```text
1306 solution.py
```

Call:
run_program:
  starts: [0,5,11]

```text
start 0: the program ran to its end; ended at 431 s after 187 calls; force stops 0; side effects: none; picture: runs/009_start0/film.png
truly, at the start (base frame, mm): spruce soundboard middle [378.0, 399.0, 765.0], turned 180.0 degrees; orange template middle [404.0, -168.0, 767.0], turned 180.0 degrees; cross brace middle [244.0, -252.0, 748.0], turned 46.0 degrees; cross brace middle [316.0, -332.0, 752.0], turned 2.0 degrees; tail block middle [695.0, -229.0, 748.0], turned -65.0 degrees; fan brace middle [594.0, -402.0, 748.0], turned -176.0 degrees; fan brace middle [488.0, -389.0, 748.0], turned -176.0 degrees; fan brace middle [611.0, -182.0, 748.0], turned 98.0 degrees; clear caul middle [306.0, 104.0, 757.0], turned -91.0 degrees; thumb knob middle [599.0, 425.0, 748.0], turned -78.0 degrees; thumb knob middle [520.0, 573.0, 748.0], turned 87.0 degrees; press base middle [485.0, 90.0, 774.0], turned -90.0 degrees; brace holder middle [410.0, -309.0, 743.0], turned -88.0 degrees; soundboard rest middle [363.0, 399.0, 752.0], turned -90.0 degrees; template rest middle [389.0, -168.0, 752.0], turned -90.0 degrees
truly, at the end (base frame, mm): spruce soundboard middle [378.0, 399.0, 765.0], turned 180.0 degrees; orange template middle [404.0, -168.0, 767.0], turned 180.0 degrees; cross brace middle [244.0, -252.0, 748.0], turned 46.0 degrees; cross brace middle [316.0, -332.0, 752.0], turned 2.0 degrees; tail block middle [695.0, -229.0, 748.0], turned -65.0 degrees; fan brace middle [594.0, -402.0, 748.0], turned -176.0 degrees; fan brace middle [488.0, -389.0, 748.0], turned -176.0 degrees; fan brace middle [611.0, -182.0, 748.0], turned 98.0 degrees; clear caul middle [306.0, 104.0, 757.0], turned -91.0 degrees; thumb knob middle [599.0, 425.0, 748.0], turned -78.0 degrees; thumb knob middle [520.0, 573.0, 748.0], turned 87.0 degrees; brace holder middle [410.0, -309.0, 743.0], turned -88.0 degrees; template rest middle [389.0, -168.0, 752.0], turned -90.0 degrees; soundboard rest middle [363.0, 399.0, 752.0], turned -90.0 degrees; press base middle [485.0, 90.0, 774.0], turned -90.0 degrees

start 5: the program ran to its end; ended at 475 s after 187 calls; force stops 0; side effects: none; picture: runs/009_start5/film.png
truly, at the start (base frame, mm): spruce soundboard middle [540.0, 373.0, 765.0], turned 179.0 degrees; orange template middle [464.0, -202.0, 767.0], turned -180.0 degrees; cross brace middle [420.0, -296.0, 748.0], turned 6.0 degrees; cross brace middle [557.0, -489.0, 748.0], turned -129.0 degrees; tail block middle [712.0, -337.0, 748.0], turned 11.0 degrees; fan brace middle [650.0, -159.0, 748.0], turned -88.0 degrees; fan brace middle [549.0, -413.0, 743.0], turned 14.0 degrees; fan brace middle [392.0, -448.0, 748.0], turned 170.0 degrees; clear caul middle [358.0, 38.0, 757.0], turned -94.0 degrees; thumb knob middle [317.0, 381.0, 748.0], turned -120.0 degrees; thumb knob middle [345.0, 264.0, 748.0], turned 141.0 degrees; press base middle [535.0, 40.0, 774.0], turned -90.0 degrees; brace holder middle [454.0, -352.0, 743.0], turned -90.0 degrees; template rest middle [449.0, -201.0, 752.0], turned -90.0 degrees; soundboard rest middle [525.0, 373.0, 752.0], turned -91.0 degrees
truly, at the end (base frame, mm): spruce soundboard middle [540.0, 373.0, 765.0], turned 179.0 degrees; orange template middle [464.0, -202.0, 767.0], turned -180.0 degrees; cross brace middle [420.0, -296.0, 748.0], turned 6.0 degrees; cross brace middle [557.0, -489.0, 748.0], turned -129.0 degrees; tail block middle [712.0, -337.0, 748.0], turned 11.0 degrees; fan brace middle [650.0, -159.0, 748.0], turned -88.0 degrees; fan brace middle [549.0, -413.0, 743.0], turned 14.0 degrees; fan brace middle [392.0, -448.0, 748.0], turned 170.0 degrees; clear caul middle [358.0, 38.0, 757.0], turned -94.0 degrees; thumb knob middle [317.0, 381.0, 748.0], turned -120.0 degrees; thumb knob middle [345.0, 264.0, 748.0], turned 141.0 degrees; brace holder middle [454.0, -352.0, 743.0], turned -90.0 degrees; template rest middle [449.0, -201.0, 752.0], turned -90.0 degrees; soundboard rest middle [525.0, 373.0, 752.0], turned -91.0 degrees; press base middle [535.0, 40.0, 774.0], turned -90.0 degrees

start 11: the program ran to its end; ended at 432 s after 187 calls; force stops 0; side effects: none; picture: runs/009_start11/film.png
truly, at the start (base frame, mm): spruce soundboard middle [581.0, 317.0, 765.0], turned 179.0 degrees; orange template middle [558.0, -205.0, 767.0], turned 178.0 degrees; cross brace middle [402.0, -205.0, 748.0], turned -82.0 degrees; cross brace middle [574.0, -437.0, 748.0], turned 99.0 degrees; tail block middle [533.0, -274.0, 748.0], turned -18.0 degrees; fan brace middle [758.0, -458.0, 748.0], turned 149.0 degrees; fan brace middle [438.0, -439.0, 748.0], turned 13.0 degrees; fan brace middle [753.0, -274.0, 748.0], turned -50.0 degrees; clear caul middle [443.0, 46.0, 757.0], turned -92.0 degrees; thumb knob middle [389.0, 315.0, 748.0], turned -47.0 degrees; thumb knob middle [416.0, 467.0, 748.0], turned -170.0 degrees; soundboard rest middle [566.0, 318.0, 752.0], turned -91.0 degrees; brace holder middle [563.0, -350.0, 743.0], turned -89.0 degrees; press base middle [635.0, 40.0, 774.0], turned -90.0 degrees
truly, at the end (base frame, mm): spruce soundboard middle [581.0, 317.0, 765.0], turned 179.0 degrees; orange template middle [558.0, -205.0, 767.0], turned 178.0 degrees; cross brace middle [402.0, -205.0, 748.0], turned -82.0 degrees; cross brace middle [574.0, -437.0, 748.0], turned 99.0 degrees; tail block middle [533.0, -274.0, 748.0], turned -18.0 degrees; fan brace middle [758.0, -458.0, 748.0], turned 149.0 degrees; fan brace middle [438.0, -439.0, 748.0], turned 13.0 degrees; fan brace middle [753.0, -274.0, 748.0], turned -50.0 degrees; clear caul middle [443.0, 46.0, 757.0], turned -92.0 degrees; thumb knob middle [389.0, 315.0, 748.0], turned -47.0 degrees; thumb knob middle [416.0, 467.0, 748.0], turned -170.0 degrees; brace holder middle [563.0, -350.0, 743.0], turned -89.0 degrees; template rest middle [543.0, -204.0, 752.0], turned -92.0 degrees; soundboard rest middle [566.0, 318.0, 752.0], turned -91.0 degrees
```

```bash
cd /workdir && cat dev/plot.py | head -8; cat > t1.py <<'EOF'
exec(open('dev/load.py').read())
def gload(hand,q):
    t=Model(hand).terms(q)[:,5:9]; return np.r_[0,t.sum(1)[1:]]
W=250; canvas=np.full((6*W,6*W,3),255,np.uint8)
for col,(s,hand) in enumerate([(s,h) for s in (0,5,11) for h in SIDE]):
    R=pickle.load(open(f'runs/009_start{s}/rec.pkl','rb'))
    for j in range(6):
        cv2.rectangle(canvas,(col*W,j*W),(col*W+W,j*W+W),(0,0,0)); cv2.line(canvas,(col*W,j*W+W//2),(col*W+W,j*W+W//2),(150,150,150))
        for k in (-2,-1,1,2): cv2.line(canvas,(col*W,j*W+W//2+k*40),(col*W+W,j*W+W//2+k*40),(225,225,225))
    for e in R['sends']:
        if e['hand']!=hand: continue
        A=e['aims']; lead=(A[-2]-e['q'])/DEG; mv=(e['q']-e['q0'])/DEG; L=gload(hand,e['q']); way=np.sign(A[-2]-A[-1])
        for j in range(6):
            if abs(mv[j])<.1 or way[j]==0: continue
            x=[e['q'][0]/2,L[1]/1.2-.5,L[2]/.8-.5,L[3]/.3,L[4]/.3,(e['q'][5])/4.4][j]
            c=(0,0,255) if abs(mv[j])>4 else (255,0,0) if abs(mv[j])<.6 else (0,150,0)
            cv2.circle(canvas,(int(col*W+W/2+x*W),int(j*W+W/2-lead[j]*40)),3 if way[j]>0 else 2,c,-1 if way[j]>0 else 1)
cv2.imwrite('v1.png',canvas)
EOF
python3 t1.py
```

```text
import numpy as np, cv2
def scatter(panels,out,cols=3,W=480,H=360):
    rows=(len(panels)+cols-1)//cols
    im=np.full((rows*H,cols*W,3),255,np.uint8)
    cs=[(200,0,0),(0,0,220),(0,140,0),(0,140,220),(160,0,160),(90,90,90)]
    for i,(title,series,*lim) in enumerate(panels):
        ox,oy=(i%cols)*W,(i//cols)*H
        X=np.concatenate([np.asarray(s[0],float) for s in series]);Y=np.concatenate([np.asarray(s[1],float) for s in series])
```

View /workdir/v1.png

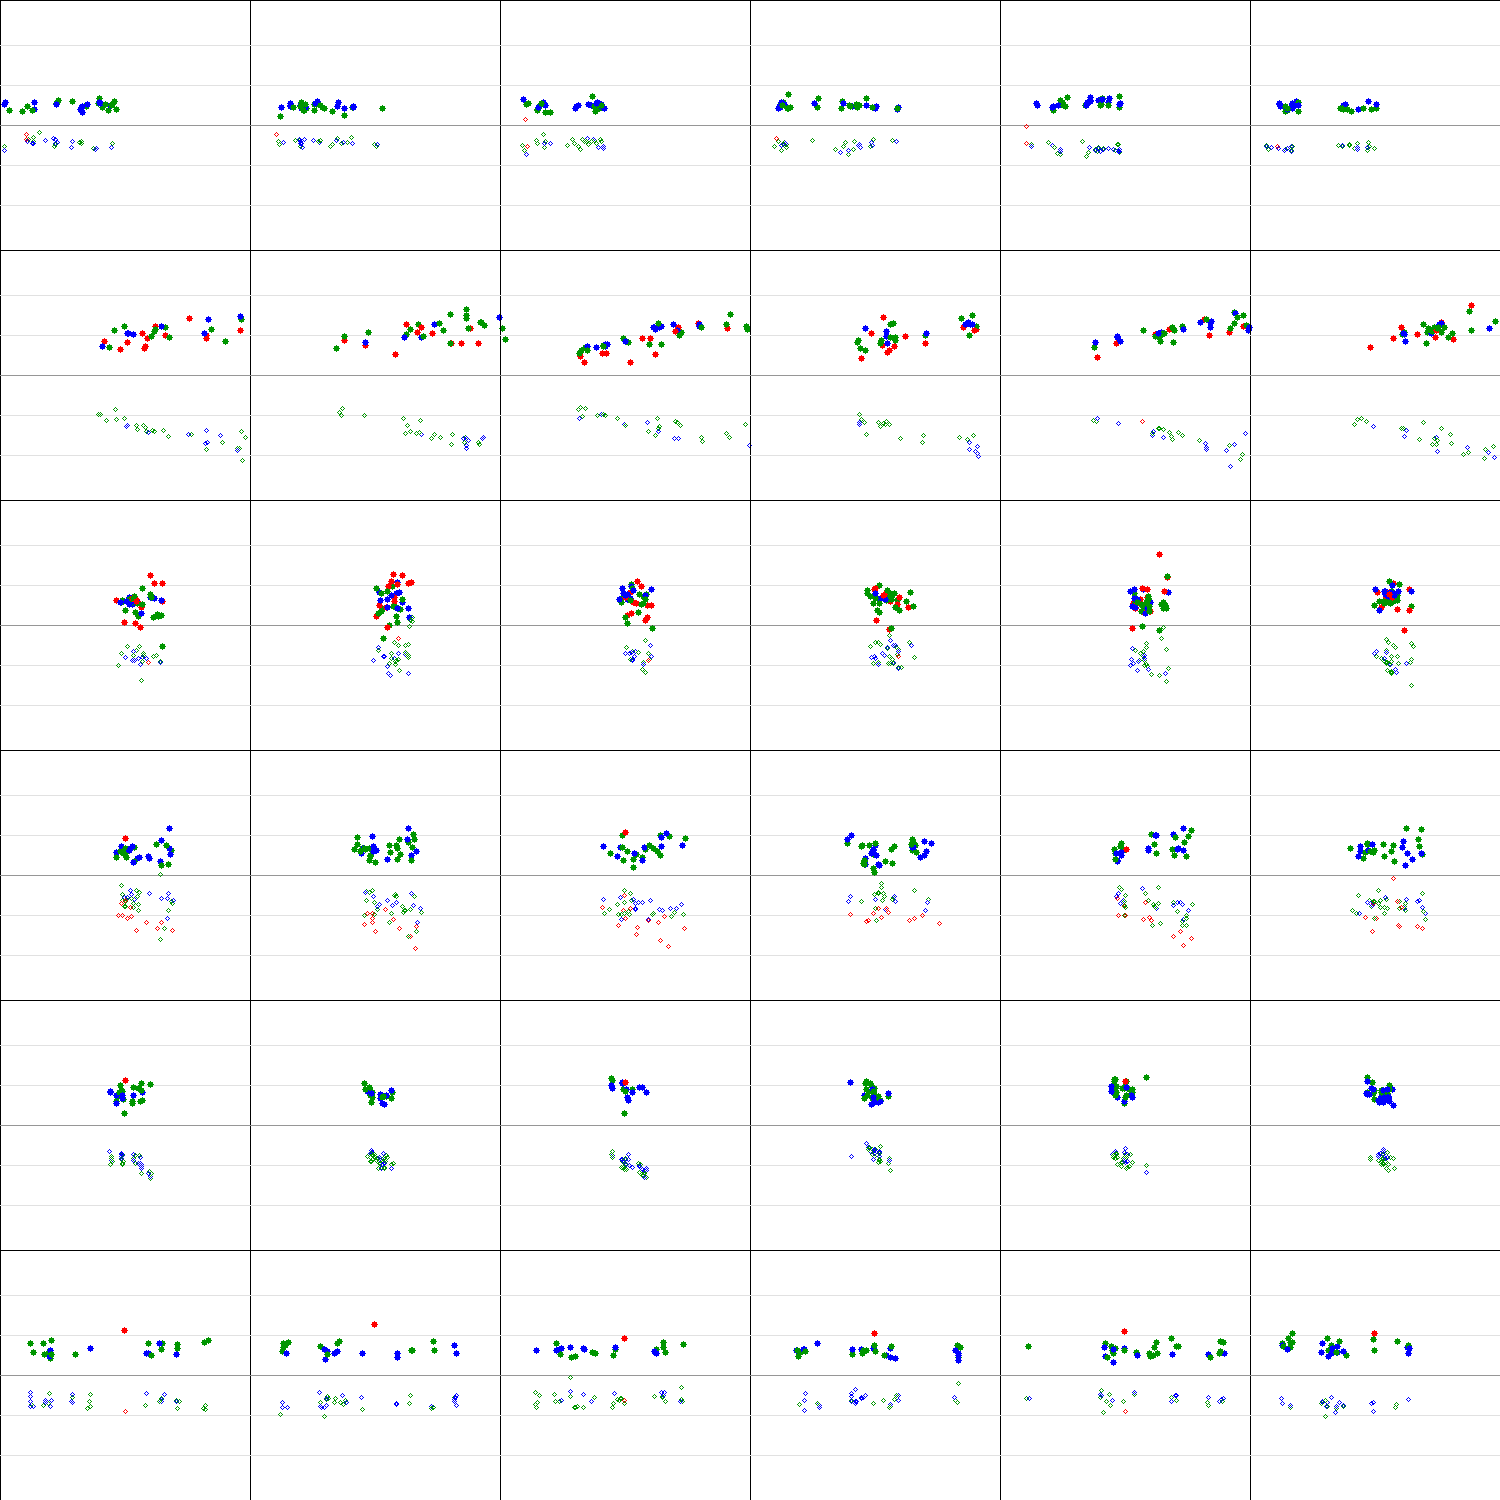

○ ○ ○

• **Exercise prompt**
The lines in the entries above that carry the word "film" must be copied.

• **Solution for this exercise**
start 0: the program ran to its end; ended at 431 s after 187 calls; force stops 0; side effects: none; picture: runs/009_start0/film.png
start 5: the program ran to its end; ended at 475 s after 187 calls; force stops 0; side effects: none; picture: runs/009_start5/film.png
start 11: the program ran to its end; ended at 432 s after 187 calls; force stops 0; side effects: none; picture: runs/009_start11/film.png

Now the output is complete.